Взять – какое отличное слово. Взять и не выпускать.
Проклятая сухая осень, ни капли дождя. Уже метет, наметает снег, сухая противная крупка, режущая губы и щеки. Плоские здешние горы затянуты, будто парчой для священнической ризы, бледно-золотой, грязно-красной сухой травой. Первая попытка штурма не удалась. Наплевать! Смеется тот, кто смеется последним. Нет, нет, его Дивизия, хоть и полуголодная и полураздетая – кто в чем шастают казаки, у многих солдат нет теплых ушанок, валенок, телогреек, – все же вооружена, а главное, воодушевлена. Кем? Им.
Им одним.
Далай-лама прислал ему из самого Тибета восемьдесят всадников из числа телохранителей, пошерстив свою личную священную гвардию. И он сделал в своей Дивизии особо любимую им Тибетскую сотню. Почему прислал именно ему? Потому что Далай-лама знает: он борется за истинную веру. Эта азийская война – священна. Эта огромная, на всю степь размахнувшаяся Зимняя Война неизбывна. К нему присоединяются простые монголы, степные кочевые араты, пастухи и скотоводы, беглые ламы из монастырей в ободранных дэли, отшельники-нищие, крестьяне, уверовавшие в то, что он – воплощение Чингисхана. "Мать Чингисхана глядела из-под руки вдаль, в степь, выходила и глядела, – сказал ему высокий, дочерна загорелый арат в островерхой шапочке, получая из его рук винтовку, – она вглядывалась в даль, ибо хотела увидать, откуда прискачет белый конь Майдари. Сначала прискачет белый конь, потом явится Бог Войны Бег-Цзе, а потом уж на землю спустится Майдари, в грохоте боя и зареве пожарищ. И тогда наступит Будущее. Спасибо тебе, цин-ван". Я не цин-ван, я воин, не называй меня князем, жестко кинул он арату и отвернул голову, и тоскливыми глазами птицы поглядел вдаль. "Нет, ты цин-ван. Ты будешь цин-ваном, вот увидишь. Ты встал на защиту живого Будды. Ты освободитель Монголии. Нарисуй на знамени кровью врага последнее, двадцать седьмое имя Чингисхана – и ты победишь. Ты – воплощение Махагалы".

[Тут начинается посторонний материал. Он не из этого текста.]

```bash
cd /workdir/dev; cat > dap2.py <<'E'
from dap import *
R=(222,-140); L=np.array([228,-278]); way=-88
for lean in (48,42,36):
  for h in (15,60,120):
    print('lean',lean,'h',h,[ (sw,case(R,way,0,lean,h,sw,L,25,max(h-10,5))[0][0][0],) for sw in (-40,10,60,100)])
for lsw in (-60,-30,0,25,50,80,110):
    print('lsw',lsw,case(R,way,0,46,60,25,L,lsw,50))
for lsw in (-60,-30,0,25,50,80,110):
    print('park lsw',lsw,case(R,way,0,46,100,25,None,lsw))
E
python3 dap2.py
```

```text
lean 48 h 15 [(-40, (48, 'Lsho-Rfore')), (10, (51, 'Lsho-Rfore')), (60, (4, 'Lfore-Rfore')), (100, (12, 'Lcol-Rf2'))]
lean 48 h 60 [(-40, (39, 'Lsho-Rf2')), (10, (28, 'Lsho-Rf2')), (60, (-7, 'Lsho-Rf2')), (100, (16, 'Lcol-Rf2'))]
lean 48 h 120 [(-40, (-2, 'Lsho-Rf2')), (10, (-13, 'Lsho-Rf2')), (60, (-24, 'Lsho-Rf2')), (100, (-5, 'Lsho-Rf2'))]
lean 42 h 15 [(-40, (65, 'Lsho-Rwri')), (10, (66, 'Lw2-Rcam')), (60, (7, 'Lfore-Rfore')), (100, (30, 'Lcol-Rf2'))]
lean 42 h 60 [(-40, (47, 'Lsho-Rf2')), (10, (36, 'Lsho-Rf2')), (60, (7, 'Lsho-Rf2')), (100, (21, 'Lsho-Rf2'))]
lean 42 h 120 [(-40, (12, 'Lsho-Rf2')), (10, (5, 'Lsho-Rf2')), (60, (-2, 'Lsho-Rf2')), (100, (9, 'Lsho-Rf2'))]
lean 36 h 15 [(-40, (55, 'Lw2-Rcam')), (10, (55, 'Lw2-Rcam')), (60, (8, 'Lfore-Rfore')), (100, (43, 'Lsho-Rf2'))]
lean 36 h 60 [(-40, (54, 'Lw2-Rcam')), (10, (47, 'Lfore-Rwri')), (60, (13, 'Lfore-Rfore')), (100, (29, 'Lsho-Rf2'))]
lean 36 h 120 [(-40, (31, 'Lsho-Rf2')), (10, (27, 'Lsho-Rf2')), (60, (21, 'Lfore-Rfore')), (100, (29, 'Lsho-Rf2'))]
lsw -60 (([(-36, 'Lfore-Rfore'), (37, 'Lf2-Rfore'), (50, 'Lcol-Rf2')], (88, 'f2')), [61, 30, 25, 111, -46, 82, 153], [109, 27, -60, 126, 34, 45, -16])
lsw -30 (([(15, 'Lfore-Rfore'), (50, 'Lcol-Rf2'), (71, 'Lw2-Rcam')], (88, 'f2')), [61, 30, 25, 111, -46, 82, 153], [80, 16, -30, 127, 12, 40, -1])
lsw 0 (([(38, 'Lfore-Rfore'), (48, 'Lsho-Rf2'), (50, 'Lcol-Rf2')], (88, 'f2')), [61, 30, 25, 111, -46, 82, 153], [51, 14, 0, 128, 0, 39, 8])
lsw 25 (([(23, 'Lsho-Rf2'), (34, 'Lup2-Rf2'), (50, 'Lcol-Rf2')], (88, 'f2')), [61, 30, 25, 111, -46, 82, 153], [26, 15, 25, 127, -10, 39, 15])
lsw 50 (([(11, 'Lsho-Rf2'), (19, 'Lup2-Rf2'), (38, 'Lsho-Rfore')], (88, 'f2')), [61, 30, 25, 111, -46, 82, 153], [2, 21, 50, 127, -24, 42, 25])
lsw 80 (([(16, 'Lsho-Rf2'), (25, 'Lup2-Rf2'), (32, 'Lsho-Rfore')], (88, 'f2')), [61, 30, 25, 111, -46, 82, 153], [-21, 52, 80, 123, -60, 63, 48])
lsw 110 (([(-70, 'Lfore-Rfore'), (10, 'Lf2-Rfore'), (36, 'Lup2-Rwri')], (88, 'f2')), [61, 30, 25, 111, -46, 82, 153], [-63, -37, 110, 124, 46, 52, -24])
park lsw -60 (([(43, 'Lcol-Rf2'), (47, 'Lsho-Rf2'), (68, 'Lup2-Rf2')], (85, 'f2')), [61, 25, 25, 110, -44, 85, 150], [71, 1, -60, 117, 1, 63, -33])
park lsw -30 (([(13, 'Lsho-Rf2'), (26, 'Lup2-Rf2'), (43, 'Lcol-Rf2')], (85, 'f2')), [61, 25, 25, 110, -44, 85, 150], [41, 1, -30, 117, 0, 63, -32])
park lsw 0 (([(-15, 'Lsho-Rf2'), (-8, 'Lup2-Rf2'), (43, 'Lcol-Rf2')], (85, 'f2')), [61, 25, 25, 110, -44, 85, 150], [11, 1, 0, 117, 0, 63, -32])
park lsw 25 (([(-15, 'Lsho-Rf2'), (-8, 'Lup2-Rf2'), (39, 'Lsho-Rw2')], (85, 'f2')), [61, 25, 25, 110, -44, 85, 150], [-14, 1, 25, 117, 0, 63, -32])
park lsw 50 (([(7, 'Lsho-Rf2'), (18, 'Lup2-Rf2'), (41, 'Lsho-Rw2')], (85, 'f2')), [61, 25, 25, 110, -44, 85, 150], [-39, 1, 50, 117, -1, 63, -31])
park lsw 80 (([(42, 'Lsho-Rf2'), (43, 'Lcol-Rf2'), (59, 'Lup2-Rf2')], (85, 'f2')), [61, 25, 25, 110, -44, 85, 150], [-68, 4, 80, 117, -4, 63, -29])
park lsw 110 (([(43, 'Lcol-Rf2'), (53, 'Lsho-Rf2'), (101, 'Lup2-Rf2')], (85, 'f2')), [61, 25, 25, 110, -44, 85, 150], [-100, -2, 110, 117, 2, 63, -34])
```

Тогда он впервые услышал о Махагале. О Жамсаране. О докшитах. По-тибетски – докшиты. По-монгольски их называли – шагиусаны.
Шестирукое божество, воплощенный гнев, ужас мести, медный звон непобедимого щита. На мандале чудище было изображено в диадеме из пяти черепов. Ожерелье из черепов болталось на шее. Палица из костей – в одной руке, чаша из черепа – в другой. Докшитов было восемь. Как звали этого? Кажется, этого звали Жамсаран. По крайней мере, так ему этот тибетец, этот молчаливый тубут, Ташур, сказал.
Ну да, верно, он же тоже карающий. Он живьем сжег гаденыша Чернова. Чернов при зимнем переходе в Забайкалье распорядился отравить всех тяжелораненых, тех, кто не вынес бы перехода в пятьсот верст до станции Маньчжурия. Ходили слухи, что бестия Чернов отравил не только раненых, больных и немощных, но и тех, у кого при себе были деньги и драгоценности. Он до сих пор помнит взрыв бешеной ярости, черным огнем застлавший ему глаза. Он еле справился с собой тогда, чтобы тут же не выстрелить Чернову в лоб из револьвера. Это было бы слишком большим благом для этакой собаки. Он повелел бить отравителя палками так, чтобы из его тела сделалась кровавая котлета, а потом привязать к дереву и сжечь. Когда подожгли хворост, Чернов был еще жив. Распялив черный рот, он заорал, и он, генерал, слушал его последний крик. Докшит должен уметь выслушивать последний человечий крик до конца.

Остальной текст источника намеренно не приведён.